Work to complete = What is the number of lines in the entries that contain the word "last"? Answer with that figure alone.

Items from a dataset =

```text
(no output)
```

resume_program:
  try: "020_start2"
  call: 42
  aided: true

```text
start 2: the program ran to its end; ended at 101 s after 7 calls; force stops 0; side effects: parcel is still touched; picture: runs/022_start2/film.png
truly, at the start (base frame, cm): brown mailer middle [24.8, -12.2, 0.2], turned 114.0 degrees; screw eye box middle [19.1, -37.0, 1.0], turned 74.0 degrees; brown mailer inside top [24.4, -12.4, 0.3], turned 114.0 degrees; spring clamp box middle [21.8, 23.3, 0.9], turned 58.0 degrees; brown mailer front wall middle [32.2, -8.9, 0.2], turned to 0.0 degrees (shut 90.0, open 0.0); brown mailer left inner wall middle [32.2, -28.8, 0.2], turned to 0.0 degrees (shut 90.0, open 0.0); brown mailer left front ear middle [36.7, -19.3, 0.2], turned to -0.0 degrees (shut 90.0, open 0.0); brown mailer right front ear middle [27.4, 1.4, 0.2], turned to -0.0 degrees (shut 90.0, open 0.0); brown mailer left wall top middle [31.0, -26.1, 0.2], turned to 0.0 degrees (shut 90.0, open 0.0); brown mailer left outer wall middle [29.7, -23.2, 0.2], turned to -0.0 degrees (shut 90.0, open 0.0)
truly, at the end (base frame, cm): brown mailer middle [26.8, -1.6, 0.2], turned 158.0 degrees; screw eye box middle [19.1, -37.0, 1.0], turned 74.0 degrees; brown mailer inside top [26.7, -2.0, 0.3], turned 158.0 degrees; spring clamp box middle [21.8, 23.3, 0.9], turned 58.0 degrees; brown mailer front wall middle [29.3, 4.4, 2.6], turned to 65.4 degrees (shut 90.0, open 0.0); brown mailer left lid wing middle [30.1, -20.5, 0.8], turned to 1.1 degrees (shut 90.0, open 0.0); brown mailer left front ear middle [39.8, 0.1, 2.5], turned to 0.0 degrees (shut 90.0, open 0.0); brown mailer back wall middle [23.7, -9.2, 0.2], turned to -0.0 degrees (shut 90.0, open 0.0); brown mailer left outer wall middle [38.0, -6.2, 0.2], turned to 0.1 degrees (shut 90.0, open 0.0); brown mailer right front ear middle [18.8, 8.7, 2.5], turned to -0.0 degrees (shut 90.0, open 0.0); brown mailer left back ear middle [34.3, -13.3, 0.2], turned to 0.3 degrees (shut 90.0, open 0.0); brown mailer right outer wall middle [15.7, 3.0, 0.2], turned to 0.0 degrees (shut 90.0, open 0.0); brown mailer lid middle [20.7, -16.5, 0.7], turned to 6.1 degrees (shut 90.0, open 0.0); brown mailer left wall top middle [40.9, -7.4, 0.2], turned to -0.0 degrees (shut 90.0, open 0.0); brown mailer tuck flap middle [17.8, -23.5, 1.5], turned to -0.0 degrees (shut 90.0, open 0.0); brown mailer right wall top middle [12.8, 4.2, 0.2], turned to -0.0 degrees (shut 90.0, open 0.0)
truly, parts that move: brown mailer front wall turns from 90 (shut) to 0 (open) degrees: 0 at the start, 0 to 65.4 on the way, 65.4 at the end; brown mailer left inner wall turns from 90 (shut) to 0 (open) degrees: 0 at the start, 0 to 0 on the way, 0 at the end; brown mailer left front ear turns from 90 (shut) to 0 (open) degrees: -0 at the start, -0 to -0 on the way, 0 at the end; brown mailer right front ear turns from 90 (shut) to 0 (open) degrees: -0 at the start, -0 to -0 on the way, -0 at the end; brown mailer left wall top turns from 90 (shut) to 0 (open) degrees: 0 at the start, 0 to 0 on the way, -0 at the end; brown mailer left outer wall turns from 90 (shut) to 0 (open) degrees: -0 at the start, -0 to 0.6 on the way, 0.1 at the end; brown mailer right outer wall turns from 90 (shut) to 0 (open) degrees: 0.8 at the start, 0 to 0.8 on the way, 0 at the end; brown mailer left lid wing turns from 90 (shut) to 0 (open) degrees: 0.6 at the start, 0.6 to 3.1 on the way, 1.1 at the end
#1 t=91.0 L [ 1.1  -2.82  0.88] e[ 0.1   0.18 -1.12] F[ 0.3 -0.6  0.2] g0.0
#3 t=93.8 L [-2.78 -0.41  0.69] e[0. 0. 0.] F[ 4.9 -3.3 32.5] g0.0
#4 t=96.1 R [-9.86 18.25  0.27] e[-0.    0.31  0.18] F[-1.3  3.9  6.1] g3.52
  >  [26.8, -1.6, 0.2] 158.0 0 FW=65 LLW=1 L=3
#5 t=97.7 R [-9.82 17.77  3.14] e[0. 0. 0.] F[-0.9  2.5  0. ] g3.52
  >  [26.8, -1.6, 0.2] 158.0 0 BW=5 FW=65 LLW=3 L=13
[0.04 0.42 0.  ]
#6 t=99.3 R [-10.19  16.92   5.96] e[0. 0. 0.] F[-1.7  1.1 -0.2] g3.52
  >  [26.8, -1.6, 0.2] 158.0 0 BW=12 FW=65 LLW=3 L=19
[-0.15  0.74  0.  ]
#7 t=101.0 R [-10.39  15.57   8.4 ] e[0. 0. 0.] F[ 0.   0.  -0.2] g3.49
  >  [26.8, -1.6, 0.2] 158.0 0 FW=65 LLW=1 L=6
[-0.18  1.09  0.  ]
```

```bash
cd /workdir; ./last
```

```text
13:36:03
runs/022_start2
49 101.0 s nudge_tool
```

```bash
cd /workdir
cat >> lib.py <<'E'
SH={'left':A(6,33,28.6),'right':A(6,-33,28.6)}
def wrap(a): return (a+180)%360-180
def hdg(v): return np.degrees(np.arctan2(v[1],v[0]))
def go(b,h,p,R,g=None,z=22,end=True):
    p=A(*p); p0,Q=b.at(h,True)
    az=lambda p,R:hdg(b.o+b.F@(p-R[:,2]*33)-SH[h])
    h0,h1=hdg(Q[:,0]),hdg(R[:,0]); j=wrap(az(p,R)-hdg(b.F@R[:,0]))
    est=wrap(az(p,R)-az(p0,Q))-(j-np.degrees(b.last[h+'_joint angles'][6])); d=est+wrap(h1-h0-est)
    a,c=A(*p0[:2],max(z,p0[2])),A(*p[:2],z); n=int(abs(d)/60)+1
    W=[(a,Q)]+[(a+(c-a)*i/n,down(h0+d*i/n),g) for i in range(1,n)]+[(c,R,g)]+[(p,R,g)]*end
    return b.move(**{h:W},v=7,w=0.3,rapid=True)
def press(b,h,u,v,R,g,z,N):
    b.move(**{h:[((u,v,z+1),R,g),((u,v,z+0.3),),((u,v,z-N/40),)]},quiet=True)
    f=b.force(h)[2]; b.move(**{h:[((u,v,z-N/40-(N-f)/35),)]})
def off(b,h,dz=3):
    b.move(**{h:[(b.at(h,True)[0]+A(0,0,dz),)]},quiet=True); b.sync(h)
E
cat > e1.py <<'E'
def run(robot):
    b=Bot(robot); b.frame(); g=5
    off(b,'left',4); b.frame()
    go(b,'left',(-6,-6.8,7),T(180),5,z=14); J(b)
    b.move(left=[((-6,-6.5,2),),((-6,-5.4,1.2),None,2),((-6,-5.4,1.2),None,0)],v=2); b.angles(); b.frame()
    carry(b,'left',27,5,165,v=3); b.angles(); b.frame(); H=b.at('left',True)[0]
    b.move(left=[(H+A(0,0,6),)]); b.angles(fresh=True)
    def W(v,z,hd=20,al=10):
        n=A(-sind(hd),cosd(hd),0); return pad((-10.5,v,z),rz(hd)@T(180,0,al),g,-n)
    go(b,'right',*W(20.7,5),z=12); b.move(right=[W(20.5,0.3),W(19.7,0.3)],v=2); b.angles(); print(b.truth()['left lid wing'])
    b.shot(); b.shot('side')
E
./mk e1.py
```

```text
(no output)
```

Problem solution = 2